Abbott claimed that he wanted
to “build the infrastructure of the 21st century”, but he has started to
narrow that rhetoric down to roads.


While the funding envelope
for infrastructure hasn’t been extended, there has been a shift in
priorities. Without independent analysis. It is highly debatable whether
expensive tollways servicing drive-in and drive-out workforces in outer
suburbs is the best way to plan for the future. But claiming to do so
gives the government short-term political capital around “addressing
congestion”. This simplifies a complex planning debate.


More
likely infrastructure enhancements that localise jobs, or urban
consolidation that brings workers closer to existing jobs, need
commonwealth attention. Perhaps this is something the government will
include in its response to the federation white paper.


The problem
with the Coalition’s focus on roads is that to pay for it public
transport funding has been gutted.
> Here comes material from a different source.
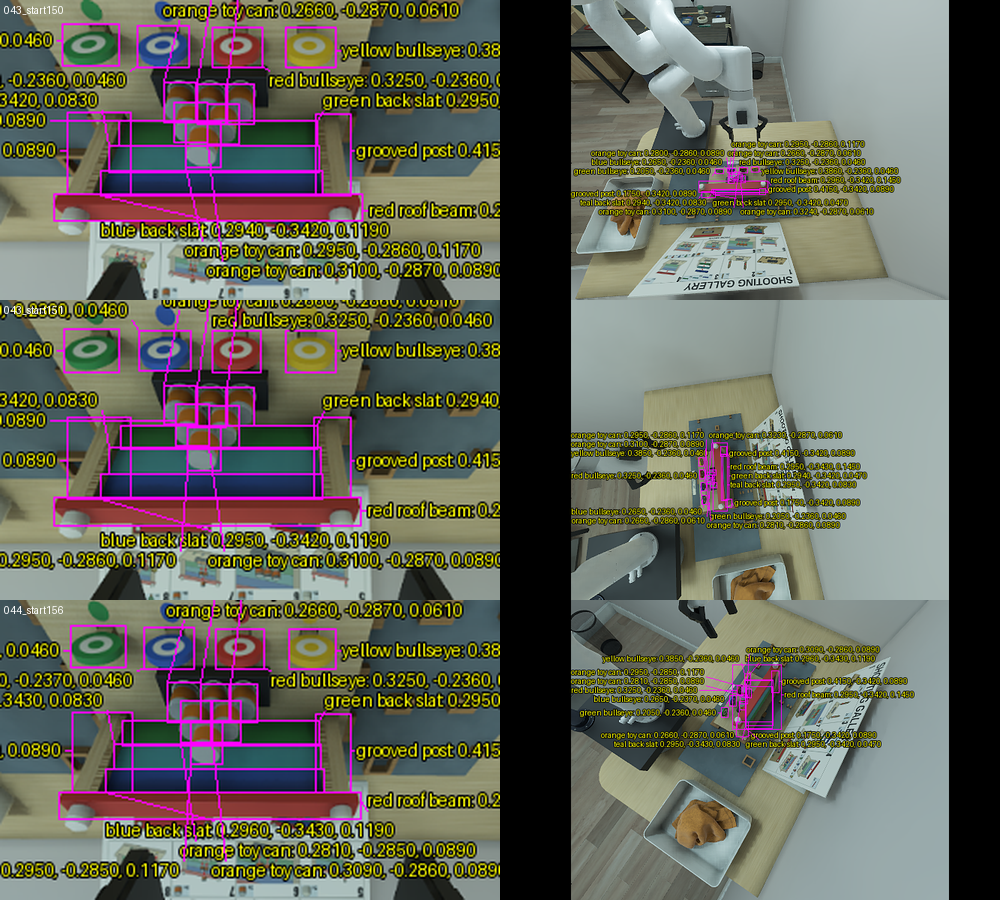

Cancelled infrastructure projects of
this kind include Brisbane’s Cross River Rail development, and the
Melbourne Metro has been adjusted so it no longer goes through the CBD
(how ridiculous is that).


If we are going to seek urban design
that expands outer suburbs from which workers commute, every major city
in the world shows us that efficient and reliable public transport is
the way to go. It’s cheaper for commuters, faster and more sustainable.
Abbott wrote in his book Battlelines that Australians don’t have a
culture of using public transport. To a certain extent that is true (at
least from a narrow Sydney perspective), but only in so far as we don’t
like using poor services. Who does? Build it and they will come.


Public
transport investment at state level will suffer too because of the
withdrawal of commonwealth attention. When the Feds tie funding for
roads to state government partnerships, it fiscally discourages states
(already suffering from vertical fiscal imbalance) from funding such
investments themselves.


Credit where credit is due: the government
is proceeding with the building of a second airport for Sydney, and its
willingness to invest in new dams after more than 20 years of neglect
is admirable.


But the constant, scripted and inflated rhetoric that Abbott is an infrastructure PM just isn’t supported by the facts.

Peter van Onselen is a professor at the University of Western Australia.